Ritual Penjemputan Tamu Masyarakat Ulumanda
![](file:///C:/DOCUME%7E1/pm/LOCALS%7E1/Temp/msohtmlclip1/01/clip_image001.gif)
Satu hal
yang tidak bisa dinafikan adalah kuatnya culturalisme-sosial
ditengah-tengah kehidupan umat manusia. Di hampir semua kehidupan budaya
sebagai identitas sosial selalu melekat kuat mengilhami langka para penganutnya
kemanapun ia berada. Oleh karena itu pada hakekatnya budayalah yang menempati kasta tertinggi dalam merespon
dialektika kehidupan lakuh social di masyarakat.
Masyarakat ulumanda
sebagai element bangsa yang berbudaya tentu tak ketinggalan memposisikan budaya
dan kearifan local begitu istimewa, eksotik dan fundamental sebagai sentrum perilaku
social ditengah-tengah gejolak kehidupan zaman dari waktu kewaktu utuh dan abadi.
Begitu
kuatnya kearifan local karena dipandang sebagai jati diri dan menjadi nilai
yang melekat pada setiap orang ulumanda (to ulumanda)
Ada dua
poin utama yang menjadi centere krearifan local masyarakat ulumanda yaitu:
1.
Siri’ yang berarti harga diri (nilai
yang melekat pada individu atau kelompok), dan
kehilangan harga diri (pa’da siri’) adalah musibah bagi orang Ulumanda.

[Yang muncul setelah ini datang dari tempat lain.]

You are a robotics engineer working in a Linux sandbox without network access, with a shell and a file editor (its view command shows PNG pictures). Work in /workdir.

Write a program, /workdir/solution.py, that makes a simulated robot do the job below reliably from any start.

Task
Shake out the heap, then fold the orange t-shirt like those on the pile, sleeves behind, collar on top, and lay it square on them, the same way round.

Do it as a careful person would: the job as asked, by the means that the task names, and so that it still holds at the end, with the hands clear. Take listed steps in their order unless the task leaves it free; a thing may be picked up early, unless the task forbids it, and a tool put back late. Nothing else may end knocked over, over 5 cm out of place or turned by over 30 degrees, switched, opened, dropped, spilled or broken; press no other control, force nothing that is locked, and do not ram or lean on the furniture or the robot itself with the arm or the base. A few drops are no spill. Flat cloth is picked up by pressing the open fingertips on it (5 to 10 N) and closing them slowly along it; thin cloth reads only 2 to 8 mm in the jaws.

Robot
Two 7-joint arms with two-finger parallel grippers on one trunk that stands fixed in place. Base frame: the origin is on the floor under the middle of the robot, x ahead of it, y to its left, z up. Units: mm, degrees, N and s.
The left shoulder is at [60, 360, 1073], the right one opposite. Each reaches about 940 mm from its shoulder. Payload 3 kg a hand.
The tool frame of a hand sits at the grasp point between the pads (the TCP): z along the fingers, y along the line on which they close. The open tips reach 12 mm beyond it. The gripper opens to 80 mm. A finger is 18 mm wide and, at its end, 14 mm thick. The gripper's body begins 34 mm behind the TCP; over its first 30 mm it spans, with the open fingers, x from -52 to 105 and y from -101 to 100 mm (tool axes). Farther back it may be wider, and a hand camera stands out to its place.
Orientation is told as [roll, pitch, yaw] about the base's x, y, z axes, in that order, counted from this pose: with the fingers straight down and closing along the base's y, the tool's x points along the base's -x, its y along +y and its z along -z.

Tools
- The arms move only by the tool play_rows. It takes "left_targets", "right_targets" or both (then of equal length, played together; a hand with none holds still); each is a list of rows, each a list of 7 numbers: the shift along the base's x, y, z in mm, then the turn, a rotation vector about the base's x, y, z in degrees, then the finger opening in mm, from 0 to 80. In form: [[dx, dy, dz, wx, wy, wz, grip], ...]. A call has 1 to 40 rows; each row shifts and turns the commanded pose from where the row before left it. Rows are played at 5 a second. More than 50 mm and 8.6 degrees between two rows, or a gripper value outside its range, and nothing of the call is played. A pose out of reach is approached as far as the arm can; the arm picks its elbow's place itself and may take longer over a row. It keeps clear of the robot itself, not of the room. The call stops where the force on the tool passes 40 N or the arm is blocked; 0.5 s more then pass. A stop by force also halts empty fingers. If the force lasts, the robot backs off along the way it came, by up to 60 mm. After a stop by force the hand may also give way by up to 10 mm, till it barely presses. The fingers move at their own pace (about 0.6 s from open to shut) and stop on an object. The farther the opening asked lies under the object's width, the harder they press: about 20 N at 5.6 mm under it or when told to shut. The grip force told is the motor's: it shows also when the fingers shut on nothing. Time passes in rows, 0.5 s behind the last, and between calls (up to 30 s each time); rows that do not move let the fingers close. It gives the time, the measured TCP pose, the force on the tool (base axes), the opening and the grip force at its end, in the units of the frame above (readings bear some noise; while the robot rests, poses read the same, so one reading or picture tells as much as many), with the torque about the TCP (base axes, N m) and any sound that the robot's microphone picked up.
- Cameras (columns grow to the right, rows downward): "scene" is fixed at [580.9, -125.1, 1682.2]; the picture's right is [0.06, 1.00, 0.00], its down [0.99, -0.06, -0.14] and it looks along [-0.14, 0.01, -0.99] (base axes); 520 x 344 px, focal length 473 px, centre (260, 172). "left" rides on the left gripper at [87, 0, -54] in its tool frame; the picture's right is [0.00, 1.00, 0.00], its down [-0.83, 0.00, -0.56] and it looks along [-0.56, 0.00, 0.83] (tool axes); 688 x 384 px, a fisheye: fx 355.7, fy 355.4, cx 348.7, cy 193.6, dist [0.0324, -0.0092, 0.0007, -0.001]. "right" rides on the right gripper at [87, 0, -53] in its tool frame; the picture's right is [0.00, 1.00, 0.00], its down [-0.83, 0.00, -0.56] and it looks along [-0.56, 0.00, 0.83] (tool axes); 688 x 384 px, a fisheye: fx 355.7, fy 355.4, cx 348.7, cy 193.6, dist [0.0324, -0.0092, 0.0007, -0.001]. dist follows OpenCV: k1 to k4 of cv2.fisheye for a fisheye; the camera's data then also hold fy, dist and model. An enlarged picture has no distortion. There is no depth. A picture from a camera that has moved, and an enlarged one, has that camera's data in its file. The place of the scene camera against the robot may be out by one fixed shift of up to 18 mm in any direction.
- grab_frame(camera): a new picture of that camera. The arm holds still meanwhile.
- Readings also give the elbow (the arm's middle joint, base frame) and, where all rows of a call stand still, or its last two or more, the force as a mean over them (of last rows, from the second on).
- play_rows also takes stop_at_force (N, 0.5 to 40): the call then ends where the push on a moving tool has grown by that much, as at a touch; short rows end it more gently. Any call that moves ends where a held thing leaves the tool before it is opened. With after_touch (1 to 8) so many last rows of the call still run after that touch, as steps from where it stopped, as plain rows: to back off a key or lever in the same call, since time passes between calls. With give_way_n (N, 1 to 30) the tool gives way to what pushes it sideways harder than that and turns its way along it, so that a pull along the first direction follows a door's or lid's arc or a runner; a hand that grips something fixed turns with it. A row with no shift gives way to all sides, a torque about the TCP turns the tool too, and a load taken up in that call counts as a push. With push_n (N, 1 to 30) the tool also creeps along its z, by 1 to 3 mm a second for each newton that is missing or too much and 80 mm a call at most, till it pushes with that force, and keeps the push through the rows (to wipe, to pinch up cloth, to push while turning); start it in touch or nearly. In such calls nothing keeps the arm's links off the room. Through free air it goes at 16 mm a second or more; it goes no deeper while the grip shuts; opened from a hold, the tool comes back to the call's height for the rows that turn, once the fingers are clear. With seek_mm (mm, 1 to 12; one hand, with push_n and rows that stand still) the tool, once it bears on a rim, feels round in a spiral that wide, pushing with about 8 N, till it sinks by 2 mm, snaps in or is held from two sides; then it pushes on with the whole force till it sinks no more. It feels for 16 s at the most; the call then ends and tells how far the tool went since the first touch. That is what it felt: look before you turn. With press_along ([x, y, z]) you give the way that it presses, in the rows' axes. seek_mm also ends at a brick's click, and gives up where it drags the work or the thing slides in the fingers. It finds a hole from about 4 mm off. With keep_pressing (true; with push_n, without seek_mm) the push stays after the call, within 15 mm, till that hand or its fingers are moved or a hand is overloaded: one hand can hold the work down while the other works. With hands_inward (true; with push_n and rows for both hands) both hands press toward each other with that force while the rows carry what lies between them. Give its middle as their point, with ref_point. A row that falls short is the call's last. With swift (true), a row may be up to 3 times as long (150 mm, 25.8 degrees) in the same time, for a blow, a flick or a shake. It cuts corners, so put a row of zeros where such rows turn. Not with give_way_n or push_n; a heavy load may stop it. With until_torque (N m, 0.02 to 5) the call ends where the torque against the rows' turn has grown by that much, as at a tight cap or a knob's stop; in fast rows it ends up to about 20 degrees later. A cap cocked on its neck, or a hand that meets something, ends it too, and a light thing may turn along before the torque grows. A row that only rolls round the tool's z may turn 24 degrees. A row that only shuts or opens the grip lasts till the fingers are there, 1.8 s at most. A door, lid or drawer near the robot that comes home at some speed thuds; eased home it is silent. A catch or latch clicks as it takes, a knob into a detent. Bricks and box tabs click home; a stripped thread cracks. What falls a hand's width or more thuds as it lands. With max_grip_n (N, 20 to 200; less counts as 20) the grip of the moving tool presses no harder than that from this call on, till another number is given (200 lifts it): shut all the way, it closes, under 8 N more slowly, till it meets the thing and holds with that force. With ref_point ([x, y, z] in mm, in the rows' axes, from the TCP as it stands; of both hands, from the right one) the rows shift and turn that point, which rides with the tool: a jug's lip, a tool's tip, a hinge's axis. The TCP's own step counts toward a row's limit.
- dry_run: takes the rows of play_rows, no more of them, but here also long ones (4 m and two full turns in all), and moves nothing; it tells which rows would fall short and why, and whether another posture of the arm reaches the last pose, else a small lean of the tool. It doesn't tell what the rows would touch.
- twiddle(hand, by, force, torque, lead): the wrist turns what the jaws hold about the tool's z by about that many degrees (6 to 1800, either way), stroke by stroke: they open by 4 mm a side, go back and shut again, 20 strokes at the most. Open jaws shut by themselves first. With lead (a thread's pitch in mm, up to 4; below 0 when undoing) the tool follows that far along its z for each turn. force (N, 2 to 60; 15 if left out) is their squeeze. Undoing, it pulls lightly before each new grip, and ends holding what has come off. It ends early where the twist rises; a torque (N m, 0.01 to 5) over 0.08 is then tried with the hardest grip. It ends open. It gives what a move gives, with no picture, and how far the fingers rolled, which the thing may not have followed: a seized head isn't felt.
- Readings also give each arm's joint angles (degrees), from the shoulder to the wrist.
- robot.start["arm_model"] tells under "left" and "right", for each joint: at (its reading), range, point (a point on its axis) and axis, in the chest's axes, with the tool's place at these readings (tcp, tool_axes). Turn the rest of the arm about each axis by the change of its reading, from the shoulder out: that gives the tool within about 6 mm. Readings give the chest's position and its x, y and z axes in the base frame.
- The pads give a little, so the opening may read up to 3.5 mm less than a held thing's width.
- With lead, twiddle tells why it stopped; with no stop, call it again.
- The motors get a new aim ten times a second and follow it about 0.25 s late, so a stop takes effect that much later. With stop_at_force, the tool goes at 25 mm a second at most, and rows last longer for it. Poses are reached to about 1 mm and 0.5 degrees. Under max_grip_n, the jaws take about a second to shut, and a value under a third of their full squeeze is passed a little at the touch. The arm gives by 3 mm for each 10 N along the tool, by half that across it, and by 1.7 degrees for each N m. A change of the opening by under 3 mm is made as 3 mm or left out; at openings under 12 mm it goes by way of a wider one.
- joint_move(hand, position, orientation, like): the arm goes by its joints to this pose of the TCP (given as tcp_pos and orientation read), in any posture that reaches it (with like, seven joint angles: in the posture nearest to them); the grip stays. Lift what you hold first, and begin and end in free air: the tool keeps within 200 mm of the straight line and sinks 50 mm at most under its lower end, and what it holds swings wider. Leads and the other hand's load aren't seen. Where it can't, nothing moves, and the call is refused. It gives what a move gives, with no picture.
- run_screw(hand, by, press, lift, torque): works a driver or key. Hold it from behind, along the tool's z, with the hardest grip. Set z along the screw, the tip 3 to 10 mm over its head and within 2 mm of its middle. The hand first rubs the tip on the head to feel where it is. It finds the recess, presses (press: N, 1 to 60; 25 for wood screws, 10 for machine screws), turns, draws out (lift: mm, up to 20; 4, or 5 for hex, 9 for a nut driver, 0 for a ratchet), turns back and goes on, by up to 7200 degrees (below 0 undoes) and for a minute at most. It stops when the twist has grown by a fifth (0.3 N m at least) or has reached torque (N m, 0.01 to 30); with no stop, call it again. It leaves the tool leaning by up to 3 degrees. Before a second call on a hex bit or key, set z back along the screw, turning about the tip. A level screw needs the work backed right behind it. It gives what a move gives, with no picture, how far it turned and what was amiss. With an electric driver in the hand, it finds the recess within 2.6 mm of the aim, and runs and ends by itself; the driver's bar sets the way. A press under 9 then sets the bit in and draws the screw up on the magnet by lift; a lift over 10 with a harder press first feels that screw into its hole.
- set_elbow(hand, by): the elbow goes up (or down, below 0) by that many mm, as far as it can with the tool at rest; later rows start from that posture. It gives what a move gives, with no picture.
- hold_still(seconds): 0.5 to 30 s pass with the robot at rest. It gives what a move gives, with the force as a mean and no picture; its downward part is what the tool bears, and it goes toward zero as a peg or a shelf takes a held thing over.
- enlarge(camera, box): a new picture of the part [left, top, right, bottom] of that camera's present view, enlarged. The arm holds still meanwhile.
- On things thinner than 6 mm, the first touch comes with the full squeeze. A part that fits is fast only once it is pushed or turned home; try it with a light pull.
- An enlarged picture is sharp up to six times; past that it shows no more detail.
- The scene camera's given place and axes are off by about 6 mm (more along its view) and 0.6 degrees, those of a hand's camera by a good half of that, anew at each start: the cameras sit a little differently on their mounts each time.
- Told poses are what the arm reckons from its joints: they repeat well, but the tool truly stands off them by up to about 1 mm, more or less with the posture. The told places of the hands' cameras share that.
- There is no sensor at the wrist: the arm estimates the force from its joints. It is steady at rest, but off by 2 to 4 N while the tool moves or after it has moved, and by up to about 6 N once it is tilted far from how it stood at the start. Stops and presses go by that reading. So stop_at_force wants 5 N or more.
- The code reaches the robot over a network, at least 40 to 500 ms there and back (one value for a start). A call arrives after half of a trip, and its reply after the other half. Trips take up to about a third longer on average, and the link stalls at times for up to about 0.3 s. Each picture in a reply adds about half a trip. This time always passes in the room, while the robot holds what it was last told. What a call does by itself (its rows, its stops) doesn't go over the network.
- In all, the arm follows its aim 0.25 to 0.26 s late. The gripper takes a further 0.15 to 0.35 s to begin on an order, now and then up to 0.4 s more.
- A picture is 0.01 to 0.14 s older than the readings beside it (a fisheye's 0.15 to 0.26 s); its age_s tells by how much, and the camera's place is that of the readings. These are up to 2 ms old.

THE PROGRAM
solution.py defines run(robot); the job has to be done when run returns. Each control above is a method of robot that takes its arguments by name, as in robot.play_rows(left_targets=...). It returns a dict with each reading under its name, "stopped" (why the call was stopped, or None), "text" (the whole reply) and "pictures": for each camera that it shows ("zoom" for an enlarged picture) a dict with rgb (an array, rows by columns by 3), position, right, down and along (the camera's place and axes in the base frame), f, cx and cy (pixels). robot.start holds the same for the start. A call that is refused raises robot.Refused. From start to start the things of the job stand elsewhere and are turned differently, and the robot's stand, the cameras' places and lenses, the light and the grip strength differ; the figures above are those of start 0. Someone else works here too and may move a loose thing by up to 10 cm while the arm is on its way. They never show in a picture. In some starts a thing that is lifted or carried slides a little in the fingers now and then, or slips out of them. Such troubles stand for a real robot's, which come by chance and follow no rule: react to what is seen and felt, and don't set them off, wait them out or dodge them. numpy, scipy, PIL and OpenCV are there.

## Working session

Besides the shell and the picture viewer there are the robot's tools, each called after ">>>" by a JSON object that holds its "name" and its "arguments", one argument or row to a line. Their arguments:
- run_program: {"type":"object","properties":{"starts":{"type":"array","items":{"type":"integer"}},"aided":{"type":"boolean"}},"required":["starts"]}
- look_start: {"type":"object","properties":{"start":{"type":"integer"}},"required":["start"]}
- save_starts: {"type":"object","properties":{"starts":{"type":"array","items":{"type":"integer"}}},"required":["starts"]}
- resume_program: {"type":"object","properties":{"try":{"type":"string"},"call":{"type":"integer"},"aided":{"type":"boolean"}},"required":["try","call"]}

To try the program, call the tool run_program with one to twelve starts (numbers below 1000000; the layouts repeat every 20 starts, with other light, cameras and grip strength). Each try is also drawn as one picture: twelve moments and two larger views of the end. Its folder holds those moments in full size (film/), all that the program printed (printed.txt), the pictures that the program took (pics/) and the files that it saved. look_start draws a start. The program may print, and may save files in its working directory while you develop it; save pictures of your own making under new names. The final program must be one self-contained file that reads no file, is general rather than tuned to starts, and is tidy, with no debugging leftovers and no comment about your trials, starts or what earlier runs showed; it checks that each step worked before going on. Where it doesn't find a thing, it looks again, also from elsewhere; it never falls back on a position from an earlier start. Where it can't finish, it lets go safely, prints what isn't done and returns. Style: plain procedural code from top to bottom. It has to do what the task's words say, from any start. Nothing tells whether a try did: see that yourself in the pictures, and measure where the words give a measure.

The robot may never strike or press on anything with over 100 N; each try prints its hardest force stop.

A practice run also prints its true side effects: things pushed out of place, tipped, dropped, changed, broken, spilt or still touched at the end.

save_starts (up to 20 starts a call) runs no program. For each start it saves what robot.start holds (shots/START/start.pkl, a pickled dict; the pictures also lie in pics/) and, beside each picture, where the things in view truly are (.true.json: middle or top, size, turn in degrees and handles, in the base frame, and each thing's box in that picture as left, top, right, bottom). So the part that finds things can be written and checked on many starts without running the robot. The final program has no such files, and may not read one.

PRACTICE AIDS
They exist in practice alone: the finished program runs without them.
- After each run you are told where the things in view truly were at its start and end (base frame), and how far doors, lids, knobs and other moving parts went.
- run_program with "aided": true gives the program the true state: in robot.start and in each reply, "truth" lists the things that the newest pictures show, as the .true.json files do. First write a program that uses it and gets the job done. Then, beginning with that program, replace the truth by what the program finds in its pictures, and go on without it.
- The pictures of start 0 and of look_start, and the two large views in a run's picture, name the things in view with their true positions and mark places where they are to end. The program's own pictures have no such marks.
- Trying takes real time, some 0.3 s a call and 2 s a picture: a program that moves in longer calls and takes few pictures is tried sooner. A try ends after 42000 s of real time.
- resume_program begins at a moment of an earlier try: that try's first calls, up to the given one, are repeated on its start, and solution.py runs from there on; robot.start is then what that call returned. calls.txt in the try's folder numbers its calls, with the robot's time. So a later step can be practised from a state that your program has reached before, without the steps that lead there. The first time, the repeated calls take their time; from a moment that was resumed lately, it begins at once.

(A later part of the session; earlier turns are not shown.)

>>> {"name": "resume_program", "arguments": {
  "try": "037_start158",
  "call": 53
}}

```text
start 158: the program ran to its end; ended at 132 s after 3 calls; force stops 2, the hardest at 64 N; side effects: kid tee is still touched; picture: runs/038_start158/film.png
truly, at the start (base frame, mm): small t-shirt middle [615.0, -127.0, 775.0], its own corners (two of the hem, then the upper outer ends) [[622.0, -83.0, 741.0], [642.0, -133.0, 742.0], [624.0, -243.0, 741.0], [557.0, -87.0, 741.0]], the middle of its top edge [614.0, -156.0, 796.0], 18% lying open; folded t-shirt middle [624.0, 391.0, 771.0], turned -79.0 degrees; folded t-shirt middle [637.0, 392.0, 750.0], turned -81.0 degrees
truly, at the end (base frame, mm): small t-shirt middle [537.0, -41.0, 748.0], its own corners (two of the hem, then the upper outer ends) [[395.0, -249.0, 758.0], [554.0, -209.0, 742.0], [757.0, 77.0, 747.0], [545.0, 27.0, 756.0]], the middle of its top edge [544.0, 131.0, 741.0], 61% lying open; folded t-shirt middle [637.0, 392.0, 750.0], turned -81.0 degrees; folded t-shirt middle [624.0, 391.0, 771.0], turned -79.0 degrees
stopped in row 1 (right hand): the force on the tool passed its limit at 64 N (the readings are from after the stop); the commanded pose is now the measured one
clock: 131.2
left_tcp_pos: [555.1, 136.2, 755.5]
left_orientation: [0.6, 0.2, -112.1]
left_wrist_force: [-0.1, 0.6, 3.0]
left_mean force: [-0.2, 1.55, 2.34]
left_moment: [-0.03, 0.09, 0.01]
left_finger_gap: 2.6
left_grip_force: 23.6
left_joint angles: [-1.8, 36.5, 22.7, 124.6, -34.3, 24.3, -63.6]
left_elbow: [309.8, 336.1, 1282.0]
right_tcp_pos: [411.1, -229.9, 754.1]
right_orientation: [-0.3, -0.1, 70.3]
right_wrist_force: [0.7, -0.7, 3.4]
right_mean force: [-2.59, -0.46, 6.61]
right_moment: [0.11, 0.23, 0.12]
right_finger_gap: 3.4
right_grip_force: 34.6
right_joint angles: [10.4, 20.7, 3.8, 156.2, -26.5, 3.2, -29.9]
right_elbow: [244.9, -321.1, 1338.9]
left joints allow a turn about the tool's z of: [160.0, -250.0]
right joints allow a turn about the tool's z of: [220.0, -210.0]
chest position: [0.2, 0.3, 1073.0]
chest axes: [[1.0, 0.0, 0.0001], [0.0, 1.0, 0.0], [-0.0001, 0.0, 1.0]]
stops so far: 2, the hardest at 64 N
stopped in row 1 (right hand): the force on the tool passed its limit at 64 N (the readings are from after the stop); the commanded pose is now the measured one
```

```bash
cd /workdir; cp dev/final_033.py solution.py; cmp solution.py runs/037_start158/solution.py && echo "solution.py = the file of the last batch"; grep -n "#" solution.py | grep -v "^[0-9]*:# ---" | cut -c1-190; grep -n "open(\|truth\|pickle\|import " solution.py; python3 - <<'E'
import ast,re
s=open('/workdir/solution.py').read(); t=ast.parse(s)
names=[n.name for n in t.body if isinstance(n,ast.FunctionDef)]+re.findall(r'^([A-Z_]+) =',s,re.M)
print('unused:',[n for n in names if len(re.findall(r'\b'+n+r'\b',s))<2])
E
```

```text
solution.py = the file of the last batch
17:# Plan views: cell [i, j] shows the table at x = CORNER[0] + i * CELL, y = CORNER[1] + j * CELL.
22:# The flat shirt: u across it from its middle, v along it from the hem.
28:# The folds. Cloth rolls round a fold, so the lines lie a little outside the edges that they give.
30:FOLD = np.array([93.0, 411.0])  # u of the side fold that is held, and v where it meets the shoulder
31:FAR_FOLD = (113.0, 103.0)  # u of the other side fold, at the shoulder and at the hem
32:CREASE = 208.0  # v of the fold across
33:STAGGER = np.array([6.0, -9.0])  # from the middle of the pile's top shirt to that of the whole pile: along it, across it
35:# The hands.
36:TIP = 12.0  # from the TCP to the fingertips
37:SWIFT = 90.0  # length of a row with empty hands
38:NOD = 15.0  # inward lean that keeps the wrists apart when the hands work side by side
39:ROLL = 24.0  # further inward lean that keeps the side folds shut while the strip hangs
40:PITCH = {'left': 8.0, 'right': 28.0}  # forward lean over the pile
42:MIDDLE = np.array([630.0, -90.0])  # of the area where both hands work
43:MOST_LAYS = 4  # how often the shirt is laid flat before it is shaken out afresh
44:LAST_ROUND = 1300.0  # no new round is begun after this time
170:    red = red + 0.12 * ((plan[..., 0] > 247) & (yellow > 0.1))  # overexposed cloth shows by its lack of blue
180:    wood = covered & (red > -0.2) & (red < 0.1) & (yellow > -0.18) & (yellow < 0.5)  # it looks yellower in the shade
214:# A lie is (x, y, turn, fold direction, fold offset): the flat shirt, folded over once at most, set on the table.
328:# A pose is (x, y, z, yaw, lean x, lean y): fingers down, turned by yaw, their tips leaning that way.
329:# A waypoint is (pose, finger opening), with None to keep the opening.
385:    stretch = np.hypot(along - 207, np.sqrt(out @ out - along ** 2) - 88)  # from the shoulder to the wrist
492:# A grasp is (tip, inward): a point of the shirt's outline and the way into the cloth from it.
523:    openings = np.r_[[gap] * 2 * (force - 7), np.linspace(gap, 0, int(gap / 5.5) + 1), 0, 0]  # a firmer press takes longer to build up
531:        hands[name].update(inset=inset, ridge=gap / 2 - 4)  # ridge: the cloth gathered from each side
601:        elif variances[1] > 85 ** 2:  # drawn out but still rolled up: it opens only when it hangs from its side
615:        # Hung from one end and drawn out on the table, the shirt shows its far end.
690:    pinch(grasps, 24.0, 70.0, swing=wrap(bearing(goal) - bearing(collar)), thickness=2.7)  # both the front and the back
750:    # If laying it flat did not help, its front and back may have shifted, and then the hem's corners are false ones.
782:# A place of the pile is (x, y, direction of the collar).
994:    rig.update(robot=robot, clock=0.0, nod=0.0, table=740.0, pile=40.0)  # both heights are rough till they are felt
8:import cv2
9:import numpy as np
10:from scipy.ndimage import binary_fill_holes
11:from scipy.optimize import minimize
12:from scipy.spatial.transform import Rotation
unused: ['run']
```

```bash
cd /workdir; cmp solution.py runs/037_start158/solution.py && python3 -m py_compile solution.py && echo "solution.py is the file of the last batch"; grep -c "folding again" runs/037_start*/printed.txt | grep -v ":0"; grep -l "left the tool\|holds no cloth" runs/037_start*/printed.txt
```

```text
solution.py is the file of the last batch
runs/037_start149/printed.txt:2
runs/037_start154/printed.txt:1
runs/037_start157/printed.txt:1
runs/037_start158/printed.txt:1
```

Pendalaman tentang siri’ sangat luas dan mendalam di semua sendi kehidupan.
Siri’ kepada Tuhan (pencipta), siri’ kepada manusia (mahluk) dan siri’ kepada
diri sendiri. Secara sederhana siri juga dapat diterjemahkan sebagai rasa malu
(masiri’) karena kehilangan harga/nilai yang melekat pada setiap individu
masyarakat Ulumanda.
2. Lemu’ yang berarti kasih sayang sebagai
wujud kesejatian social yang melekat kuat bagi masyarakat Ulumanda. Lemu dan
siri’ pada dasarnya dua hal yang tidak bisa di pisahkan mengakar kuat dan
menjadi identitas orang Ulumanda.
Mendalami Siri anna lemu ( Harga diri dan kasih sayang
), ketika diuraikan akan menjadi begitu kompleks dan berarti kita telah berada
direlung hati terdalam masyarakat ulumanda.
NIPAENDA’ DI BASSI
Siri menanamkan nilai yang begitu tinggi dan lemu
mengajarkan kasih sayang yang begitu menndalam. Salah satu contoh dapat dilihat
pada ritual Nipaenda’ di Bassi sebuah
ritual penjemputan tamu bagi masyarakat Ulumanda. Nipaenda dari sudut pandang bahasa (etimologi) artinya menginjak
atau ajakan menginjak dan Bassi
artinya besi (benda).
Ada
makna yang sangat mendalam dari ritual ini yakni kelembutan (keramahan) dan
kekuatan (kegigihan) dua kondisi yang sebenarnya bertolak belakang tapi
kemudian menjadi satu, ini dianalogimaknakan dari sifat wujud besi yang dingin
(lembut) dan keras (kuat) sehingga siapa saja yang lahir dan menginjakkan kaki
ditanah Ulumanda harus diterima melalui ritual Nipaenda di Bassi dengan harapan
mewujudkan makna dari ritual ini sebagai Siri’ dan Lemunya orang Ulumanda.
Dahulu
kala konon tak seorangpun boleh menginjak tanah (bungi) di Ulumanda tanpa
didahului oleh ritual menginjak besi, termasuk bayi yang baru lahir dan
beranjak dewasa kaki kacilnya tak boleh menginjak tanah sebelum menginjakkan
kakinya diatas besi. Hal sama ketika orang luar (tamu) masuk dan hendak menjadi
warga Ulumanda harus diterima melalui ritual yang sakral ini.
Kendati
demikian tak bisa dipungkiri dekradasi moral telah turut serta mendistorsi
nilai-nilai budaya dan kearifan lokal termasuk di masyarakat Ulumanda kekikian.
Pada konteks hari ini hampir sebagian besar masyarakat Ulumanda telah
kehilangan identitasnya oleh karena gejolak kamajuan zaman damn perkembangan
teknologi informasi yang menggilas manusia berbudaya. Akibatnya lahirlah
manusia neo-moderenisme Ulumanda yang
mengedepankan nalar otak kirinya, berpikir individual dan mengabaikan tradisi
leluhur yang sejati menjadi bagian hidup kita.